Advantages and Disadvantages

Advantages:

1. Incorporates financial aspects directly into the decision-making process.
2. Helps in selecting an optimal threshold based on the monetary impact.

Disadvantages:

1. Requires precise knowledge of the costs and benefits associated with decisions.
2. Sensitive to changes in the cost-benefit matrix, and uncertainty in it.

Thought-provoking Questions

Now, let’s take this even further with some thought-provoking questions:

1. What if the costs and benefits themselves were dynamic models? Imagine a scenario where the costs and benefits change according to market dynamics, competitors’ actions, customer behavior, or even customer variables. This adds another layer of complexity, as we would need to predict these parameters too.
2. What if we also include the costs of False Negatives and the benefits of True Negatives? Usually, the cost of False Negatives is neglected as it’s considered a missed opportunity. But what if not reaching out to a customer right now means they are more likely to be receptive later or the opportunity for another company to contact our client? How would the model adapt to this?

Conclusions

Navigating the complex landscape of marketing using machine learning classification models is much like a captain steering through tumultuous waters. The models provide a powerful means to predict customer behavior. However, it is essential to calibrate the model’s probabilities and anchor them to real-world financial outcomes.

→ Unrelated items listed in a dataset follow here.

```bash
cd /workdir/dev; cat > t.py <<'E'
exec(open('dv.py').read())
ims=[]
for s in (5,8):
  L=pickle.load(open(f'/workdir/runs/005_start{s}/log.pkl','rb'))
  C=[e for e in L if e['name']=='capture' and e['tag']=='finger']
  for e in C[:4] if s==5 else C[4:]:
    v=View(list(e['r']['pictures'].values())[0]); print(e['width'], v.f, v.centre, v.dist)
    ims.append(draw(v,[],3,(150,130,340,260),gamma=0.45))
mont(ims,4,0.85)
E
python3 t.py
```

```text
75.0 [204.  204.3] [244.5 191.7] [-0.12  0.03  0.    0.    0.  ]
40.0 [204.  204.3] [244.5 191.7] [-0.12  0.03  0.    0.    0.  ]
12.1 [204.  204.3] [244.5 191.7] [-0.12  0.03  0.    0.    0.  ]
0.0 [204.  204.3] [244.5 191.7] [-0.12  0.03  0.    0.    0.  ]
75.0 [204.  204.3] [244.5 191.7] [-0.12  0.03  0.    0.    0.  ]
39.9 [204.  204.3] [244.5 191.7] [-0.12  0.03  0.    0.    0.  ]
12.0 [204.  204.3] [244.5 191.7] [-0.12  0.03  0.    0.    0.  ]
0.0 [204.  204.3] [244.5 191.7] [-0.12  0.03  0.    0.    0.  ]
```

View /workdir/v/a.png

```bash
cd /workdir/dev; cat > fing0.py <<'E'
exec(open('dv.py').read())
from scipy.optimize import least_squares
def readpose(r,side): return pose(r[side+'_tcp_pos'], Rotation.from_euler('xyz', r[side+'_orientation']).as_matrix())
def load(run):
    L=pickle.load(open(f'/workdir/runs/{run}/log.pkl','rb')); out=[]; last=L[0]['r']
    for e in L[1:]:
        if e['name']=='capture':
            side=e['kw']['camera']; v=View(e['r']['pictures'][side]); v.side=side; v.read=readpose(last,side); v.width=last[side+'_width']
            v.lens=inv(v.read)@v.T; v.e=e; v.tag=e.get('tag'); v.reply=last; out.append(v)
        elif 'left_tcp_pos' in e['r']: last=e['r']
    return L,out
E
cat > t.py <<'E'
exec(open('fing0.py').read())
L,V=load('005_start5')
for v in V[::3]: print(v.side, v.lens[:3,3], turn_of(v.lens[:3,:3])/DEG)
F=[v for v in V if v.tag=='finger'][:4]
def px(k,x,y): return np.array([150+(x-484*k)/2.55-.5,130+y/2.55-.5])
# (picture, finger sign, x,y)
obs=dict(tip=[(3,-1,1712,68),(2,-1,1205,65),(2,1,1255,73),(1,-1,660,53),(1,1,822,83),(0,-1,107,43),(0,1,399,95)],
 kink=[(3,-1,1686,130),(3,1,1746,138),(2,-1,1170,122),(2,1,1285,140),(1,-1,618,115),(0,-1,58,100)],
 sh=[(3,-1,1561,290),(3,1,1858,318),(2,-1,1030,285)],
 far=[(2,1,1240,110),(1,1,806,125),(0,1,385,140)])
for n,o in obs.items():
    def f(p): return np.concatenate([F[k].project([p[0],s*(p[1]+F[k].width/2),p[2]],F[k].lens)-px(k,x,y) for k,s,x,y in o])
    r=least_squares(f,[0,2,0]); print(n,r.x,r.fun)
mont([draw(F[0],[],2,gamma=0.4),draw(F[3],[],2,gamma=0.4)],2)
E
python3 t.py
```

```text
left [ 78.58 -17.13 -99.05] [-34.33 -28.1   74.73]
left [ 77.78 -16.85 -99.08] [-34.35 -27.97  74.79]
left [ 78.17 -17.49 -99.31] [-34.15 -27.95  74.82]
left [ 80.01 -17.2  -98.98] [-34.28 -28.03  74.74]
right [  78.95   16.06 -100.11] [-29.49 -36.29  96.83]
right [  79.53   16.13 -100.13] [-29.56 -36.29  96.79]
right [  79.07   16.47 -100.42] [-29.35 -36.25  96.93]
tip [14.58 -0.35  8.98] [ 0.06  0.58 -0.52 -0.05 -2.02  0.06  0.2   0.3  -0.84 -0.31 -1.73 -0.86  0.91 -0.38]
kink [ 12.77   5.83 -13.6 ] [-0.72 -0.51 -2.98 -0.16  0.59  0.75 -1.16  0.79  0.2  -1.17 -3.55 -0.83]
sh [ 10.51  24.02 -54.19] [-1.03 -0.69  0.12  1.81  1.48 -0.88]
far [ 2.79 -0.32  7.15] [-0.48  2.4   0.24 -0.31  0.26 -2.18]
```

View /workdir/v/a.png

By employing Platt Scaling for calibration and incorporating the Cost-Benefit Matrix into our analysis, we turn the raw predictions into actionable insights. The Expected Profit Curve and optimal threshold determination guide us in maximizing our returns.

But let’s not forget that the seas are ever-changing. The costs, benefits, and customer behavior are dynamic. So should be our models and strategies. It is essential to continually adapt and learn, much like the machine learning models we employ.

As you set sail on your next marketing campaign, remember that the winds of data are at your back, but it’s the rudder of calibrated and financially informed decision-making that will steer you to bountiful shores.